Is India ready for a phone revolution?

Business Standard | November 14, 2005

With one stroke of the pen, as it were, Communications Minister Dayanidhi Maran has changed the landscape of the long-distance telecom market in the country, and has come that much closer to his One India plan under which long-distance call rates will not be very different from local rates.

While last week's decision to dramatically lower entry fees and revenue shares is a plus, the real advance is the decision to do away with onerous rollout obligations that long-distance players had to accept.

Now, instead of having just a handful of players in the long-distance market, there will be a rush of new players, including perhaps MTNL and Hutch (probably through its partner Essar, since Hutch is a pure play mobile operator worldwide) and other MNCs that have been waiting to get into this lucrative market.

Since access providers like Bharti, Hutch, Reliance and the Tatas have now been allowed to provide Internet telephony as well, the pressure on long-distance rates will be severe.

Of course, the biggest competitive pressure will come from the fact that, by the end of the month, the telecom regulator will probably give effect to the carrier access code, which will allow users of one telecom service, say Airtel, to dial an access code and use Reliance's long-distance services, say, to carry a call from Mumbai to Delhi.

So, over a period of time, tariffs should fall by a lot more than the 9 percentage points Mr Maran has mentioned. The minister calculated this by simply deducting the new revenue share licence fee of 6 per cent from the existing 15 per cent.
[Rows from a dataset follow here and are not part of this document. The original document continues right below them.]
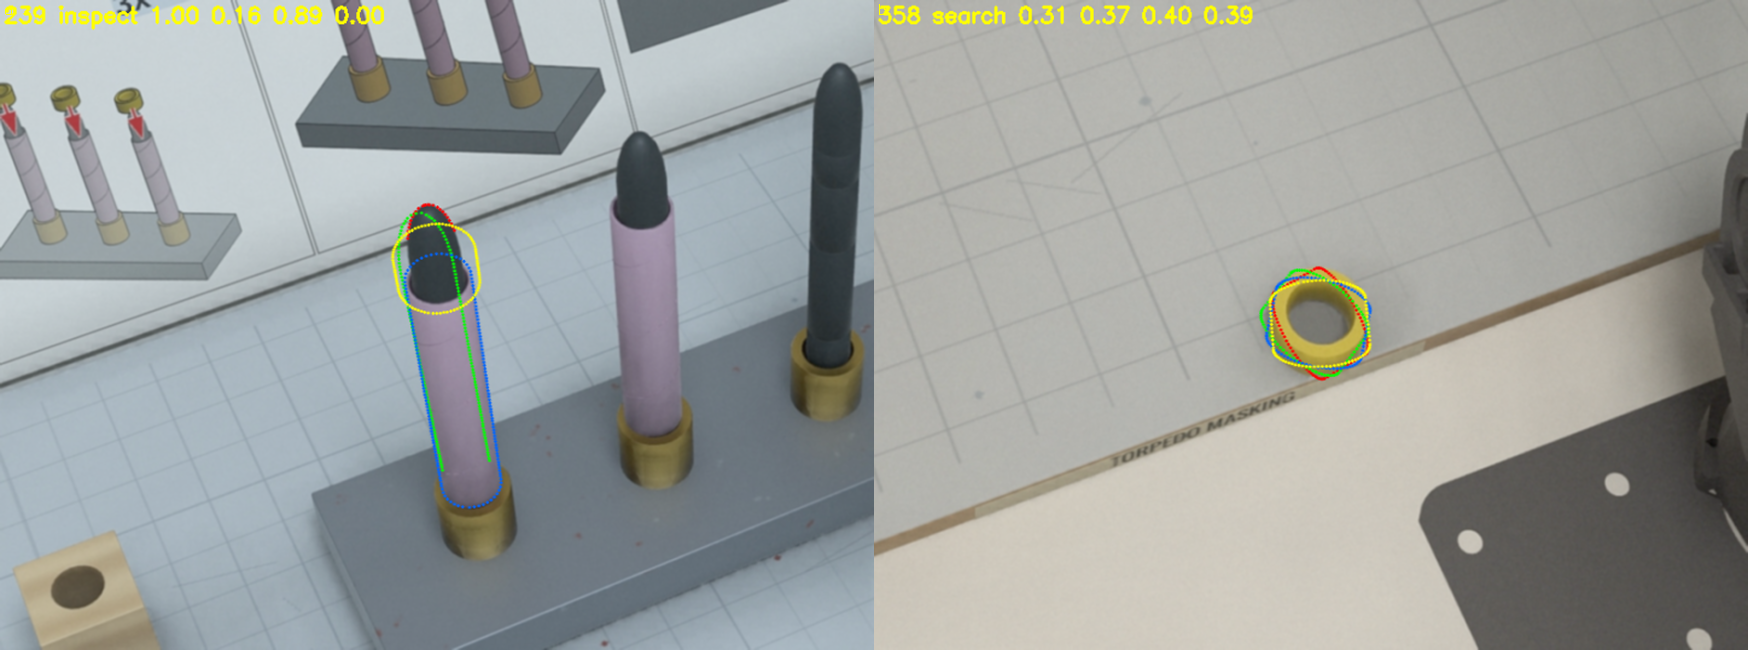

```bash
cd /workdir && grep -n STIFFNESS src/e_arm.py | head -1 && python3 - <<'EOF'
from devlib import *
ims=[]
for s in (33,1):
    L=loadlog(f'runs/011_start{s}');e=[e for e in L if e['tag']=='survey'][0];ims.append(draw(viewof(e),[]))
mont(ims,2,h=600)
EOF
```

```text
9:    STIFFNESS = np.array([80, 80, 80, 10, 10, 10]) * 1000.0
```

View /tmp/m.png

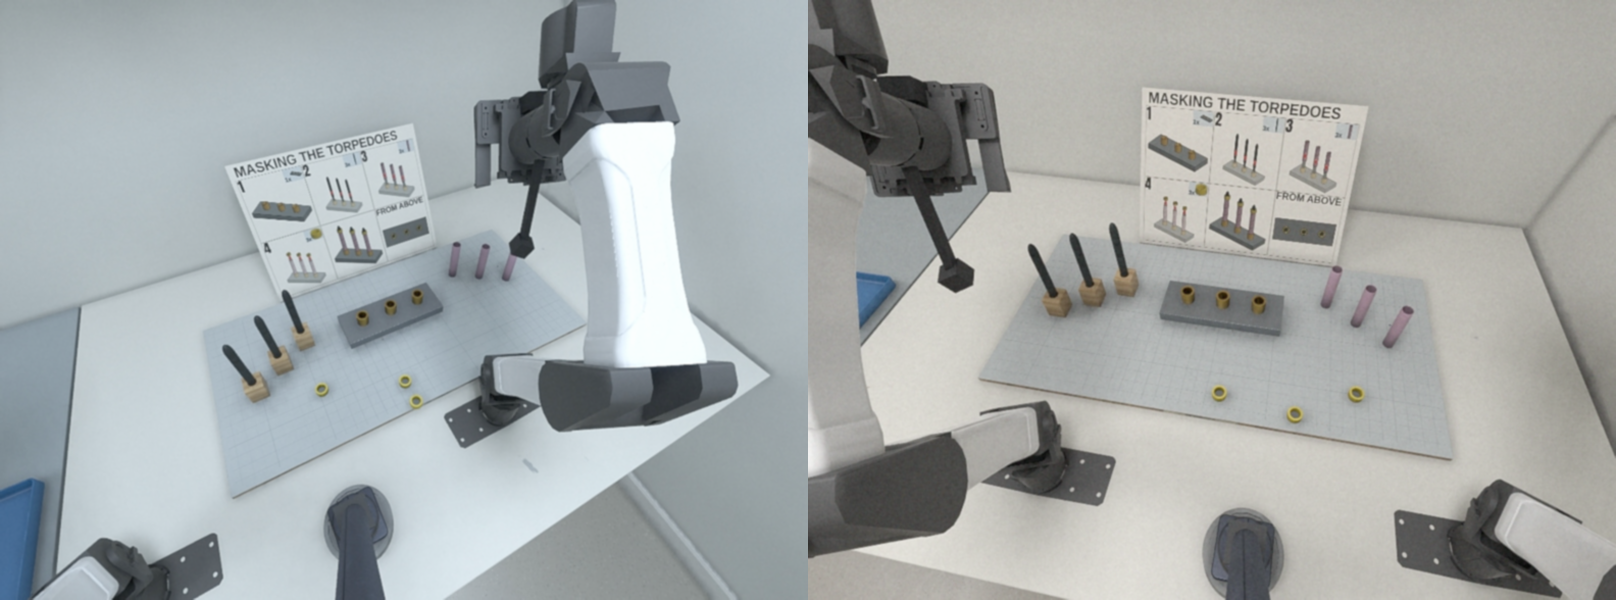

Mr Maran's miracle, of course, is not without its share of problems. For, while most telcos have welcomed the announcement, any challenge before the TDSAT could cause problems since the regulator Trai's mandatory recommendations were not sought before coming up with a new policy. It is curious that, just a month ago, the same long-distance telcos had asked for a compensation of Rs 2,805 crore (Rs 28.05 billion) if the market was opened up!

Also, for newcomers like Vonage and Skype (who have set the long-distance market afire internationally) to come to India with Internet telephony, they will not just have to apply for a long-distance licence (which will cost a mere Rs 2.5 crore now), they will also need what's called an "access licence", which is either a fixed line or a mobile service provider's licence.

While a new mobile licence is not possible since there is no spectrum, even a fixed-line licence (through the unified access service licence) is expensive - an all-India one still costs around Rs 1,500 crore (Rs 15 billion). So Mr Maran needs to rationalise other licence fees as well.

The decision to curb the future of standalone Internet service providers is inexplicable. And unless Mr Maran moves on reducing the access deficit charge on long-distance traffic (the minister is reluctant since this will hurt the public sector BSNL), One India will remain just that much further away.